Restoration of a functional spermatogenesis in infertile mice by in vivo therapy. – SPERMREPAIR

Infertility affects 1 in 7 couples and has become a public health concern. In 50% of cases, it is of male origin and is mainly due to abnormalities in spermatogenesis leading to defects in sperm production. One of the most severe sperm abnormalities is non-obstructive azoospermia (NOA), defined by impaired spermatogenesis resulting in the absence of sperm in the ejaculate. It is generally of genetic origin and affects around 10% of infertile men. As part of the management of NOA it is possible to perform a testicular biopsy to look for living sperm which can be used to perform an intra-cytoplasmic injection (ICSI). However, sperm are found in less than half of the cases and there are questions about the long-term health of the children born from immature sperm generated by a highly altered gametogenesis. We therefore believe that it is important to identify and test new therapeutic strategies in order to better manage these infertile men, especially when a genetic diagnosis has been obtained.
This project aims to carry out a preclinical trial on murine models presenting with NOA in order to test new therapeutic strategies aiming to correct genetic defects leading to the loss of a protein necessary for spermatogenesis. I will determine the feasibility (effectiveness) and the associated risks (toxicity) of the tested protocols. My goal is to express the missing protein without altering the gamete’s genomic DNA, because France is a signatory to the Oviedo convention which prohibits the practice of genetic modifications transmissible to offspring. Two approaches will be tested: injecting the mRNA coding for the missing protein and injecting a non-integrative plasmid (episome) containing the coding sequence for this protein. The mRNA / plasmids will be injected into the seminiferous tubules by the rete testis and transfected into the germ cells by an overall electroporation of the testes. The sperm created will then be used to generate embryos and pups. My project is divided into 3 parts: in the 1st part I will compare the effectiveness of the 2 approaches using reporter genes in order to identify the best protocol; in the second part, using ANO mouse models already available in the laboratory, I will verify that the chosen protocol allows to revive the spermatogenesis of these infertile mice; finally, I will assess the effectiveness and safety of this technique. To do this, I will assess the physiology and quality of the gametes created and ensure that the embryos generated do not contain any exogenous sequence, in particular from the plasmid used.

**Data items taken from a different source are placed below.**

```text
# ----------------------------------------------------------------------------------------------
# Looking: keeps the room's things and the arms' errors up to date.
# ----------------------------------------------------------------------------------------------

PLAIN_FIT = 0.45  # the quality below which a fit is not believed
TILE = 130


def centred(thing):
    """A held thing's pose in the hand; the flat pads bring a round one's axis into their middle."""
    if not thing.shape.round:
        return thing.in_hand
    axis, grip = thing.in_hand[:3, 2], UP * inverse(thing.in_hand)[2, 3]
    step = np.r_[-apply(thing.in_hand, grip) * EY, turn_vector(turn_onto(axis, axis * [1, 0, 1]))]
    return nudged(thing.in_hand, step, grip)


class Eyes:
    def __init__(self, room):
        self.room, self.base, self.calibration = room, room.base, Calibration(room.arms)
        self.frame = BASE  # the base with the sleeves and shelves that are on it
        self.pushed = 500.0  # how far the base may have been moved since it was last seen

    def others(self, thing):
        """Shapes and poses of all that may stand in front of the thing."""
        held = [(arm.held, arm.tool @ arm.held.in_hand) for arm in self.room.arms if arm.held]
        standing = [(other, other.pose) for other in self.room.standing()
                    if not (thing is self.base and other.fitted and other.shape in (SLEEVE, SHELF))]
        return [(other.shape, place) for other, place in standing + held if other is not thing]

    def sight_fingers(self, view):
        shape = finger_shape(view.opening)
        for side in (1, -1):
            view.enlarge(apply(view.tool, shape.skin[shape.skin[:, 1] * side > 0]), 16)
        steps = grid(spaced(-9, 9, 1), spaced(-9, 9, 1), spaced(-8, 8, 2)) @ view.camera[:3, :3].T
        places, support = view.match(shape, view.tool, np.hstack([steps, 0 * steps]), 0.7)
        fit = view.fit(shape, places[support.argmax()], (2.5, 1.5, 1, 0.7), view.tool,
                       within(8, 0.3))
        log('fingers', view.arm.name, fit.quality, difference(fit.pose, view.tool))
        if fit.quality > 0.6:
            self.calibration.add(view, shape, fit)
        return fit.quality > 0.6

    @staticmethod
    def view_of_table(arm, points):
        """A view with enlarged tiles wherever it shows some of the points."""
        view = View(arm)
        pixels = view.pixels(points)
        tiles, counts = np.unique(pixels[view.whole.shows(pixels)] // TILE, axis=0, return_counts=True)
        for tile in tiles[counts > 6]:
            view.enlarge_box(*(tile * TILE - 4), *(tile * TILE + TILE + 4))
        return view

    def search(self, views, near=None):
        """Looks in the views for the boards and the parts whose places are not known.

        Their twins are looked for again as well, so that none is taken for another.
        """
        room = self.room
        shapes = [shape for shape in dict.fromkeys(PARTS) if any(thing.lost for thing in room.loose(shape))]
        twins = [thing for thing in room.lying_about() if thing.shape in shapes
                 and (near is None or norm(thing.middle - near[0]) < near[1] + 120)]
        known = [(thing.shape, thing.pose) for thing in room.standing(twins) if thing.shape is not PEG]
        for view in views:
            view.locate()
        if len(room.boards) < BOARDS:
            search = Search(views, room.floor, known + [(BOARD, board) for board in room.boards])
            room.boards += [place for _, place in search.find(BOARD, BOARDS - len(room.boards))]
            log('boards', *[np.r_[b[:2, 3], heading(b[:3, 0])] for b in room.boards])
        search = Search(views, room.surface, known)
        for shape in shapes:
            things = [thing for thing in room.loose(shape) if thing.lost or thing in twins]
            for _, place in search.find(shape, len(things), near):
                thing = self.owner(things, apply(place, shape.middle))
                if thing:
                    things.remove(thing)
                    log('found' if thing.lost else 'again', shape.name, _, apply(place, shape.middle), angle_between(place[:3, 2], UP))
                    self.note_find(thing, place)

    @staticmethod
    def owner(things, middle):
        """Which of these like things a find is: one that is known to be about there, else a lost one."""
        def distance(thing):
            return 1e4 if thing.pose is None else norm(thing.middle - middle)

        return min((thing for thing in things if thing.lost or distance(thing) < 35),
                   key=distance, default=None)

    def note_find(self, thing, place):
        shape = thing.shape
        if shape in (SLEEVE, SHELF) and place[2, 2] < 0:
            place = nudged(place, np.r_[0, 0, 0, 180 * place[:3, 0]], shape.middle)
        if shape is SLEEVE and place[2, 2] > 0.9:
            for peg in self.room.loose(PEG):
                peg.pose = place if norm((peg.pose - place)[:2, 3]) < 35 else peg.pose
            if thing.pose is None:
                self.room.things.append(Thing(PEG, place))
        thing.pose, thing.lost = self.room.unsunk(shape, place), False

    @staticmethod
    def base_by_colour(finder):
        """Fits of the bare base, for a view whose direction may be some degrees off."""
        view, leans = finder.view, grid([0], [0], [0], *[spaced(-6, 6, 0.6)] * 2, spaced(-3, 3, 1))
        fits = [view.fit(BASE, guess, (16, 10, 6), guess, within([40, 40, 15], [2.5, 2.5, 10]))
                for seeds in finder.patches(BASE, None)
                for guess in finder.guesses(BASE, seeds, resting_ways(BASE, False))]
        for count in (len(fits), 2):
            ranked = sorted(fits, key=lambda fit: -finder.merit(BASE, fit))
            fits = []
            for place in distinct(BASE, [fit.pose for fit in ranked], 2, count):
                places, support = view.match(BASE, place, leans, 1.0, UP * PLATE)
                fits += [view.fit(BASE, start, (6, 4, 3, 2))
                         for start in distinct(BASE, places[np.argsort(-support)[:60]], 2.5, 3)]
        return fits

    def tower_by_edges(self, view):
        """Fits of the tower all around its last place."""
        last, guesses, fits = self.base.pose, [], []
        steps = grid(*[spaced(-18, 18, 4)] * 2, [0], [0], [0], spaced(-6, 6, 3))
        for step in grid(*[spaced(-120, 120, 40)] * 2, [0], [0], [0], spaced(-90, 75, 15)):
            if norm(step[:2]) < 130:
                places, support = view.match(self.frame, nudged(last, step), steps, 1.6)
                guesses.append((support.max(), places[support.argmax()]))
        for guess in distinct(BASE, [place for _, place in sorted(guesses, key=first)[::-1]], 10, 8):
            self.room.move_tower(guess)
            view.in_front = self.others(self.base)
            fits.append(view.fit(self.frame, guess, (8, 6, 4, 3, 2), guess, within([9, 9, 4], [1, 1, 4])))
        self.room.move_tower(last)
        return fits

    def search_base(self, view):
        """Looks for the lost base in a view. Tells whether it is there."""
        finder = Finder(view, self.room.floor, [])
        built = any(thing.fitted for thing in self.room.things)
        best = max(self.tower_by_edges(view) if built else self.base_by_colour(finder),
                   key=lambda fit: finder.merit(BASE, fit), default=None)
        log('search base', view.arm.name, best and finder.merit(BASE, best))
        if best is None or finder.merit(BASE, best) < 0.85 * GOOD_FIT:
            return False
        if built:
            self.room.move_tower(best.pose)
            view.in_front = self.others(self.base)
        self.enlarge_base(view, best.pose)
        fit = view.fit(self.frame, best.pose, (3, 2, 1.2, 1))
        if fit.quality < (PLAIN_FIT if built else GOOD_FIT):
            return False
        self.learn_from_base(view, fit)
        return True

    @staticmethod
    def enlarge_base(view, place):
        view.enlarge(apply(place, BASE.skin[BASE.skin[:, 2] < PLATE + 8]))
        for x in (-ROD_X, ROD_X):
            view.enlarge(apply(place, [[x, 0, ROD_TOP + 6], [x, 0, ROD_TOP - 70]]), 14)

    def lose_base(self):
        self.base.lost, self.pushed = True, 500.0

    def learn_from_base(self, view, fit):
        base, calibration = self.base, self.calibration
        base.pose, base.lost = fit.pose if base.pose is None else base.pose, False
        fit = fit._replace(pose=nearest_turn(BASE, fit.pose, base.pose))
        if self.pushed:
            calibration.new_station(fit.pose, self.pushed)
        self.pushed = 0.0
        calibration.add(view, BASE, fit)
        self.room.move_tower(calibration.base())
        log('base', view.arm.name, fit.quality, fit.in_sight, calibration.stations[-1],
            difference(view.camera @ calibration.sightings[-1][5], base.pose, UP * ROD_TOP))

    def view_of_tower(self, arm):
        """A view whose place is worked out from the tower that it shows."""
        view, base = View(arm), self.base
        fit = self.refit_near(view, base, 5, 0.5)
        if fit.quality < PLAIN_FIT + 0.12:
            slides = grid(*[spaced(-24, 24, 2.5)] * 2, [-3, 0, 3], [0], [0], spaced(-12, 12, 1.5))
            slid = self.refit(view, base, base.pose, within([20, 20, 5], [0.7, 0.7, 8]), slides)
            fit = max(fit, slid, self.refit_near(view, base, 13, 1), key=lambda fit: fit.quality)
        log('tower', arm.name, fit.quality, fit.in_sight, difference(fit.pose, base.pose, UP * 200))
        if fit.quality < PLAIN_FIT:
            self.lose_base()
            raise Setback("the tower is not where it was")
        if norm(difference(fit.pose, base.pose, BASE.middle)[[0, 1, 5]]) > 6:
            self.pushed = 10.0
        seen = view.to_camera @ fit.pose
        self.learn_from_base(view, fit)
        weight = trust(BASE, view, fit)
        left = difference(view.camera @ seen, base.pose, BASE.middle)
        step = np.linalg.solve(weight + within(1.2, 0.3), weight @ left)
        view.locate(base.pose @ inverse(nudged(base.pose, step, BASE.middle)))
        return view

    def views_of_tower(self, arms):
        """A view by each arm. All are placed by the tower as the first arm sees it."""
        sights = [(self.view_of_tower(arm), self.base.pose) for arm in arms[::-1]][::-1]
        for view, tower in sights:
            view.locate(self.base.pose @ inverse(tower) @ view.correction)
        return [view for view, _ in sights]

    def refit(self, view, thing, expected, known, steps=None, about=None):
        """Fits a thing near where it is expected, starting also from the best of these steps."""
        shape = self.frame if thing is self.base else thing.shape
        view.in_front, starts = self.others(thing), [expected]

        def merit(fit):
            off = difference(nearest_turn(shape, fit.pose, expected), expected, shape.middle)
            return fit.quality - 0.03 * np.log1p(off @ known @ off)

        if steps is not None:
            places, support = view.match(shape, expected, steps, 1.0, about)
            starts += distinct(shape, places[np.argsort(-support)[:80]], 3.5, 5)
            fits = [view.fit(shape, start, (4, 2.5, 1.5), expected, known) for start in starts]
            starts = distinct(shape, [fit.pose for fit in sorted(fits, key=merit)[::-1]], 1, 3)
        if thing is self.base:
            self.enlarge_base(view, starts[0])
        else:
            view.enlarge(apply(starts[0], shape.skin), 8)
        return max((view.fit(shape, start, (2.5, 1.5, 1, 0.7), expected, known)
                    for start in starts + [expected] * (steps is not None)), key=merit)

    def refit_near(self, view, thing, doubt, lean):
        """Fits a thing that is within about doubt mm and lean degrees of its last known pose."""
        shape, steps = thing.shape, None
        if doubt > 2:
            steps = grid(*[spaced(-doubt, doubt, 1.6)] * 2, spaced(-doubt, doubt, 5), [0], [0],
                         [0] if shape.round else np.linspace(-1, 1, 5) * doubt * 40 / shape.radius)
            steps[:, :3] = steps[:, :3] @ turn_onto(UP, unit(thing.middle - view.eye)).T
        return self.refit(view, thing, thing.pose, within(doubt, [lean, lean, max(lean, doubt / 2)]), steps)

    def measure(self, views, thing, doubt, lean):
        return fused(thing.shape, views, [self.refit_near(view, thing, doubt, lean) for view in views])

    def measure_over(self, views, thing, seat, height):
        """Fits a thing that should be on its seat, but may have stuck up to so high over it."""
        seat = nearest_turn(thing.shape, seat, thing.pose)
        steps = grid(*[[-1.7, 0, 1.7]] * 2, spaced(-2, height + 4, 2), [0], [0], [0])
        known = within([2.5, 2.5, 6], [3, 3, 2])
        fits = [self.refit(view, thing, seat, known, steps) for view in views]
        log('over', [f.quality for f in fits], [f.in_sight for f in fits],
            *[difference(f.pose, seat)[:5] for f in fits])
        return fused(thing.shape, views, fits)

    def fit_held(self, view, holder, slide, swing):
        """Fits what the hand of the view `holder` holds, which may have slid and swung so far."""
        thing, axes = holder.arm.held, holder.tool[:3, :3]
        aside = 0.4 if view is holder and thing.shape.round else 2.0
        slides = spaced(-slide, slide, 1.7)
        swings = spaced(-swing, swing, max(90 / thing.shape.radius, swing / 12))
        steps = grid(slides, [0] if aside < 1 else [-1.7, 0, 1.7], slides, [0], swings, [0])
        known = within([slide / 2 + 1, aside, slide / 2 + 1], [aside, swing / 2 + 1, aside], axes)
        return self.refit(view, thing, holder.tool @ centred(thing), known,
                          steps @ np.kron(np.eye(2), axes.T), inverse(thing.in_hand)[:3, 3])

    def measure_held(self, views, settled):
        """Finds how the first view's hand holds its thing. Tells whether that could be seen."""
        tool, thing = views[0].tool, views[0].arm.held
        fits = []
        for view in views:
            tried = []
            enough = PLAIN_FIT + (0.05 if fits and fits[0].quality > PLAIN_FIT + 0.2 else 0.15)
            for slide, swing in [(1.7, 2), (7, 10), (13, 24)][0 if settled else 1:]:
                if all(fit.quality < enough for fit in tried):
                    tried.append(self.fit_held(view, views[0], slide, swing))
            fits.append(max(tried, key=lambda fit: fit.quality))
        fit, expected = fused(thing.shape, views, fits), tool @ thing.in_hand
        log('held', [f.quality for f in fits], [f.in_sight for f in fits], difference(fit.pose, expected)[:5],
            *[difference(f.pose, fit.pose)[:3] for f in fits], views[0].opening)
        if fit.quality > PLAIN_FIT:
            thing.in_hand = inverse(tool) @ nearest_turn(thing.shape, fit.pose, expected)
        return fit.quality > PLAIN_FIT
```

I am convinced that this project has a good chance of success because: 1 / A transient restoration of spermatogenesis is sufficient as the gametes can be produced only once (and be cryopreserved for later use), 2 / the maximum duration required for restoration is short since a complete cycle of spermatogenesis lasts only 74 days in humans, 3 / the success of the treatment can be easily measured by a simple spermogram and 4 / my preliminary results show that the injection of mRNA or episomes in the retis testis of mice allows transient protein translation in all of the seminiferous tubules, compatible with the duration of spermatogenesis.
The financial assistance requested from the ANR will cover the cost of a doctoral student and the scientific means necessary for the project. The work carried out during this project will allow me to create my own research group on sperm therapy, research complementary to the theme of the genetics of infertility developed by my host laboratory.